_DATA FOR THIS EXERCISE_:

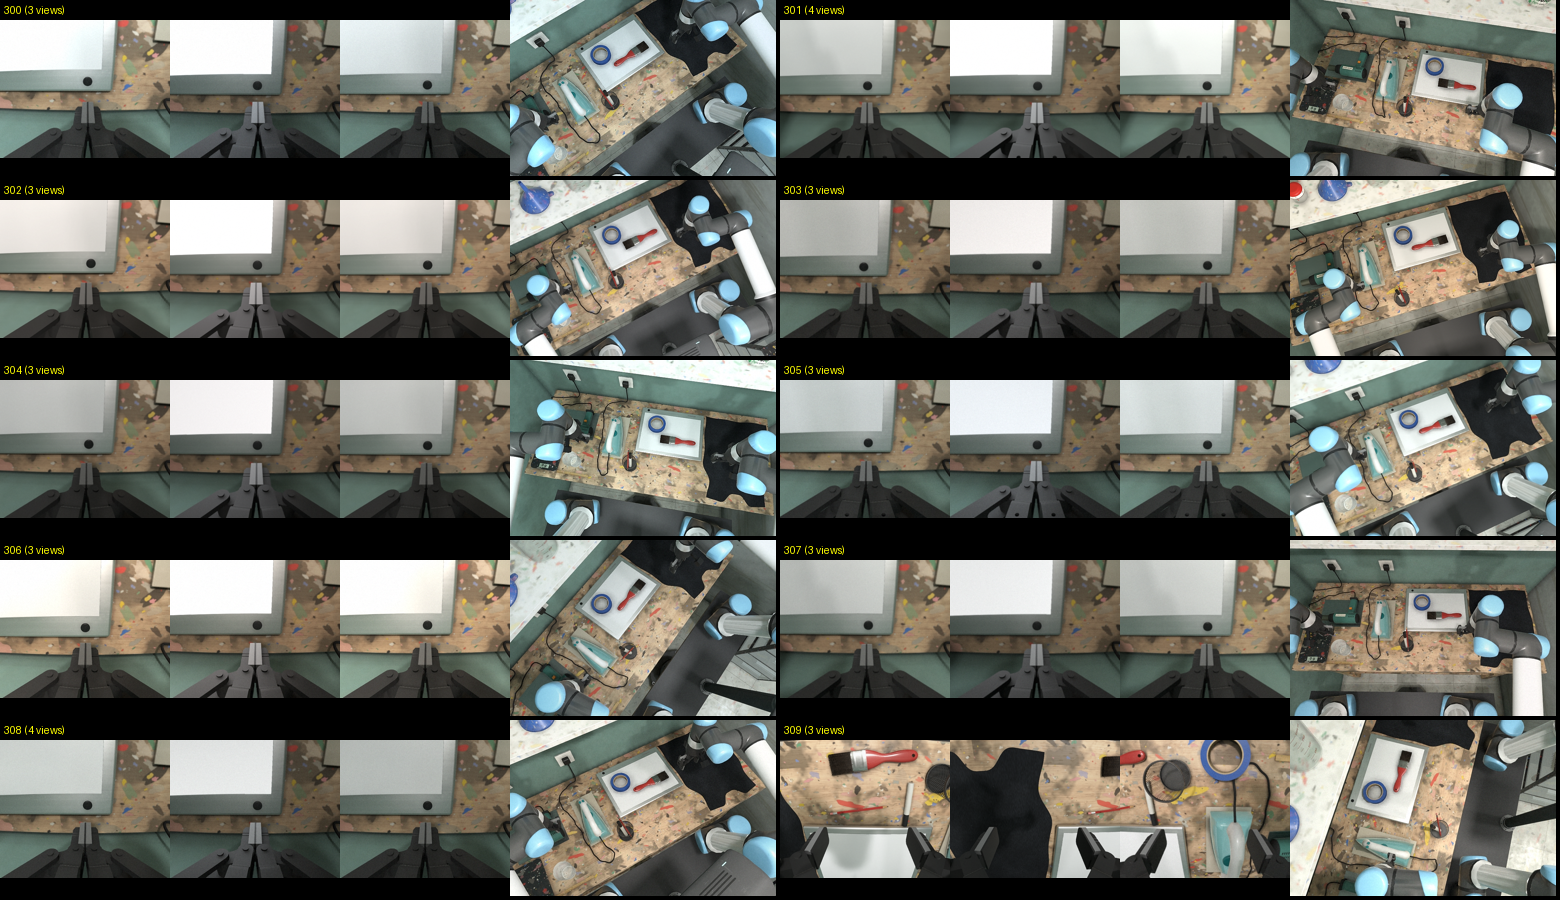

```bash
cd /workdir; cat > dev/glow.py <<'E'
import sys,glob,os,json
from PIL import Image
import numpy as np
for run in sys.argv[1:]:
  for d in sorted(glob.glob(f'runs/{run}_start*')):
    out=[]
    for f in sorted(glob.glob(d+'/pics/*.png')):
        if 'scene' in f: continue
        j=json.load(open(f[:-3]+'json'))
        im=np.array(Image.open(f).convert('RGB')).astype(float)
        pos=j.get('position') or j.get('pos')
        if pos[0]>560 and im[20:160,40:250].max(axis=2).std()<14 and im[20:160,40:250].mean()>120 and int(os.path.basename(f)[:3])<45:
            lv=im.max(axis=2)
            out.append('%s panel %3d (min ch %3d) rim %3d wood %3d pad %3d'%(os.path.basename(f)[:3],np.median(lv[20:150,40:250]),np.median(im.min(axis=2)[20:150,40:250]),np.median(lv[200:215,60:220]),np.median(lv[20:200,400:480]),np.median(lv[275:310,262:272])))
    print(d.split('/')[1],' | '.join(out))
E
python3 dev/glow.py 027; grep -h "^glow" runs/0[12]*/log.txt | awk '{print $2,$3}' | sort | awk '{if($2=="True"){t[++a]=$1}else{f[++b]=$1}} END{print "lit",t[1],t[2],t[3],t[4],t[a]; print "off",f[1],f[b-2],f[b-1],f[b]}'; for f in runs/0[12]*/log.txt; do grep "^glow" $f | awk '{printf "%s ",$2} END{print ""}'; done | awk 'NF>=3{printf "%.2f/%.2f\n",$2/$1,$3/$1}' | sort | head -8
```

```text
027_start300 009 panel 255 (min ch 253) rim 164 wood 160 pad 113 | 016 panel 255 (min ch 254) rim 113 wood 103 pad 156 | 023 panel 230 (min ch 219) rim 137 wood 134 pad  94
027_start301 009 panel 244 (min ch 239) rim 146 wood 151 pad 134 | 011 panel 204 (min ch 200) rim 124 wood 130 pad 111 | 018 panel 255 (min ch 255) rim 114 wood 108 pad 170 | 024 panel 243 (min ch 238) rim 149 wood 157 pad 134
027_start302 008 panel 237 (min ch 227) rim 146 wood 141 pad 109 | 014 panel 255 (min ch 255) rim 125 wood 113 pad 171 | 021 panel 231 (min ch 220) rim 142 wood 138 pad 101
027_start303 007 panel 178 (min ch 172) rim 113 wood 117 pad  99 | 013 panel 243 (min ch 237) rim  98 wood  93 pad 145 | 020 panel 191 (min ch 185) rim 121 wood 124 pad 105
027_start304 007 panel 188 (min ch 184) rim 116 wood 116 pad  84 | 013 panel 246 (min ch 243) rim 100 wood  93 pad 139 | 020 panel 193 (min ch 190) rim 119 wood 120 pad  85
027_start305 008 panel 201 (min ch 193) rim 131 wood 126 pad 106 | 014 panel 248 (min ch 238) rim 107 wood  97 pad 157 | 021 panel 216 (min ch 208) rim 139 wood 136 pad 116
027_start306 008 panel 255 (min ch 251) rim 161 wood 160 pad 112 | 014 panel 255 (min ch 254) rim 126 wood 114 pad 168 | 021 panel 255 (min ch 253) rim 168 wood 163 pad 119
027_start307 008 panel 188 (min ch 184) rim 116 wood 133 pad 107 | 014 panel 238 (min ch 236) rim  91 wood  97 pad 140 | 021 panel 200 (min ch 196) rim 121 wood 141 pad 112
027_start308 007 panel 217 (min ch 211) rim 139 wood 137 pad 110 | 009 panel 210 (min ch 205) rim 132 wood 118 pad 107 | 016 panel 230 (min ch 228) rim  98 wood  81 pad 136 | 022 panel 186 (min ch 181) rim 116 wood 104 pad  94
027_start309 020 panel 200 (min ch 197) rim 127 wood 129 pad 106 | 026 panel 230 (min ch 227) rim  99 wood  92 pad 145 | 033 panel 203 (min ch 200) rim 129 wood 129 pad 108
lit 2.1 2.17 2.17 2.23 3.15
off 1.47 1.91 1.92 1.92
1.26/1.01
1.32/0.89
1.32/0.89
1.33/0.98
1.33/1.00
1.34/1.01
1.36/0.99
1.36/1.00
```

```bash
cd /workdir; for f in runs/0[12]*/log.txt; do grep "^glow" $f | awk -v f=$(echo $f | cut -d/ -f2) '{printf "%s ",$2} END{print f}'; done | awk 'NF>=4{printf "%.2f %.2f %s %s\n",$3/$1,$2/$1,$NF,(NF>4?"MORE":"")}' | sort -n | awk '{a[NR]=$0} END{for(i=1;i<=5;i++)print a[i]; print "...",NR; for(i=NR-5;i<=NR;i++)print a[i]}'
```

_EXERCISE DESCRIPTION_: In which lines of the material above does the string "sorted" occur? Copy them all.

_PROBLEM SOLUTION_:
  for d in sorted(glob.glob(f'runs/{run}_start*')):
    for f in sorted(glob.glob(d+'/pics/*.png')):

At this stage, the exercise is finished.